Por Gustavo Pérez Firmat
Por muchos años uno de los puntos de referencia de la Cuba del Norte ha sido un restaurante llamado Versailles, situado en la esquina de la Calle Ocho y la Avenida 35, justo en el corazón de La Pequeña Habana. Lo único que el Versailles comparte con su homónimo francés son los espejos en las paredes. La gente va al Versailles no sólo para ver y ser vista, sino para multiplicarse. Tal vez por eso, cuando retiraron algunos de los espejos en 1991, se produjo un revuelo tal que la gerencia se vio obligada a ponerlos nuevamente en su lugar. Este pintoresco restaurante, mezcla de Cuban kitsch y Cuban kitchen, es un paraíso para los narcisos del patio: Nirvana de la Pequeña Habana. Allí la cena siempre es escena; todas las prendas que quieras lucir más todas las mariquitas que puedas deglutir multiplicadas hasta la saciedad por las superficies reflectoras. Y, de contra, una camarera que te dice, "mi vida".
Cruzando la calle está La Carreta, otro concurrido restaurante con un menú casi idéntico, pero con un mood muy distinto.
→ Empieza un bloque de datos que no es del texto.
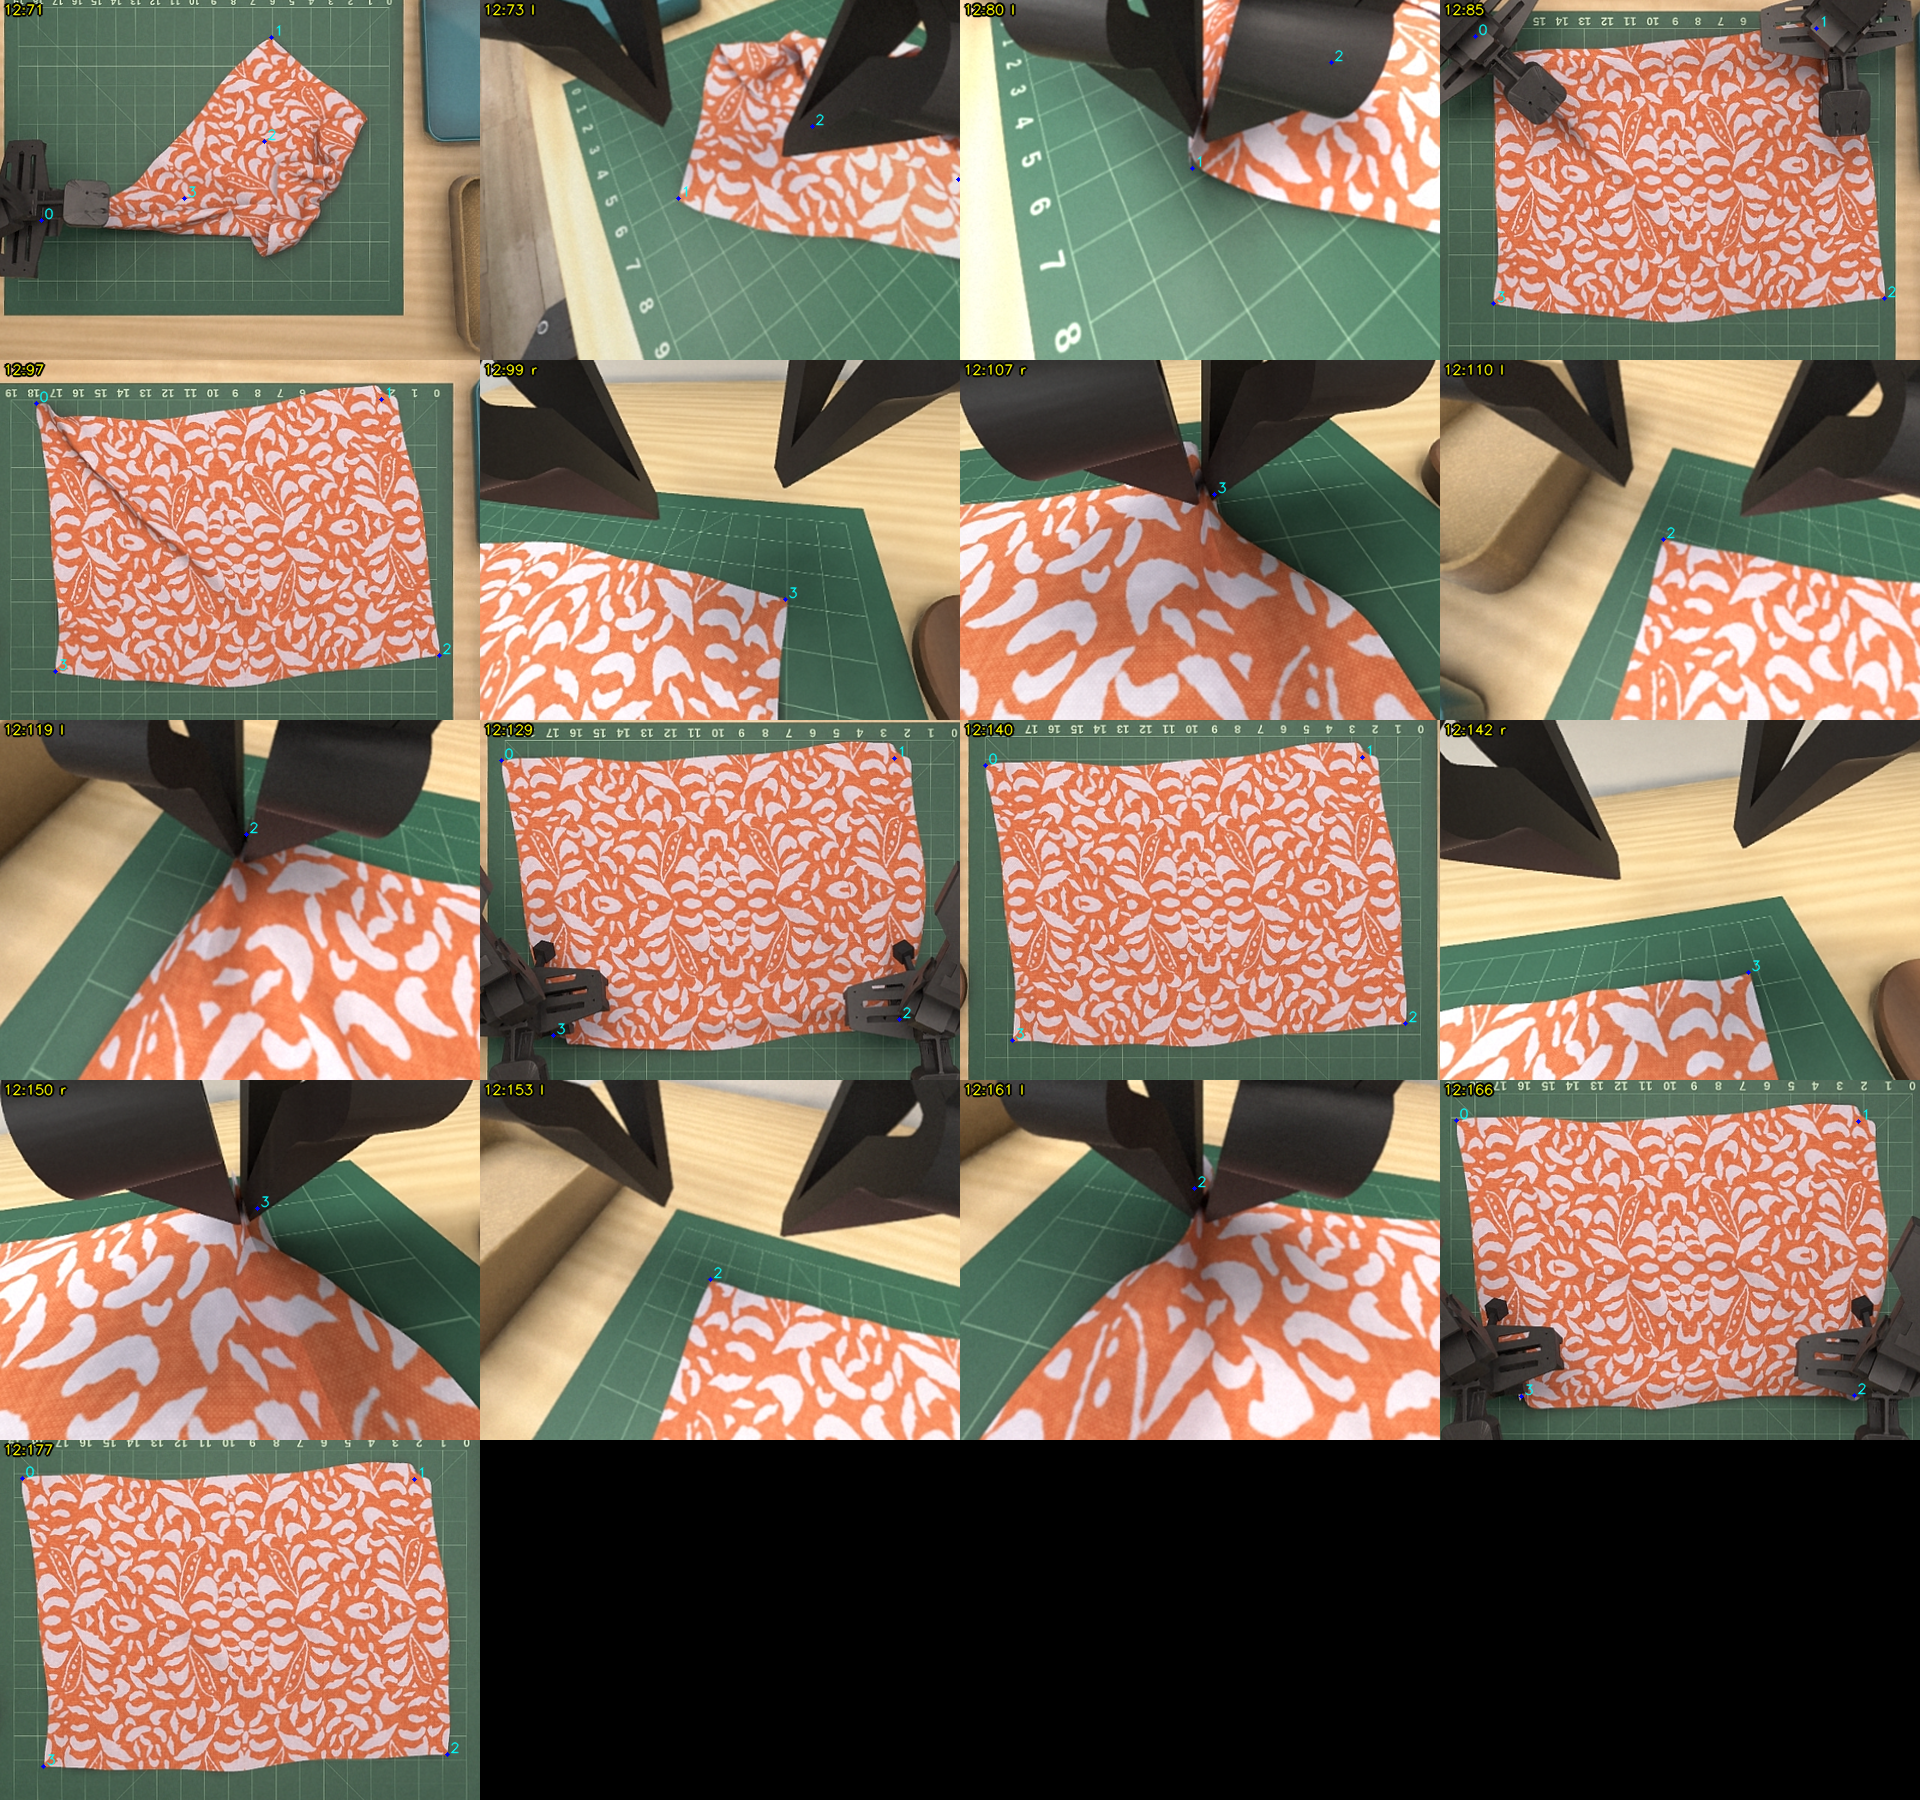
Si el Versailles es visibilidad, La Carreta es discreteo: no hay espejos, escasean las ventanas y la iluminación es tenue. Refugiado en un reservado, disfrutando una medianoche a media luz, el retraído parroquiano de La Carreta no es ni mirón ni mirado.
Durante muchos años he alimentado la fantasía de que los espejos del Versailles conservan la imagen de todo aquel que ha pasado por allí, como cuando apagamos el televisor y las huellas borrosas de lo que estábamos viendo quedan en la pantalla. El salón de los espejos es también la casa de los espíritus. No por casualidad el Versailles se encuentra a sólo dos cuadras del Cementerio Woodland, que guarda los restos de muchos cubanos célebres, entre ellos el padre de Desi Arnaz, cuyas cenizas reposan en un nicho situado encima del de Gerardo Machado, y mi abuela.
En muchas ocasiones los demógrafos han numerado la población cubana de Miami. Pero ¿se le ha ocurrido a alguien contar el número de cubanos que han muerto en Miami? Si la ciudad es una pequeña Habana, no es sólo por los cubanos que allí viven, sino también -y sobre todo- por los que allí han muerto. Los vivos siempre podemos mudarnos; los muertos no. Ellos son los únicos residentes permanentes de verdad. Aunque la dictadura castrista terminara mañana mismo y todos los exiliados regresáramos a nuestra patria, Miami seguiría siendo una pequeña Habana. Nuestros muertos así lo han determinado.
El Versailles es una montería de recuerdos. La historia de la Cuba del Norte ‑triste pero feliz‑ está grabada en sus refulgentes paredes. Cuando me llegue el momento de tomar mi último chocolate y pagar lo poco que debo, quisiera desaparecer en uno de esos espejos. (Preferiría el que está detrás del mostrador, junto a la máquina de hacer espresso.) Mi ambición y mi esperanza es ser un reflejo en el Versailles.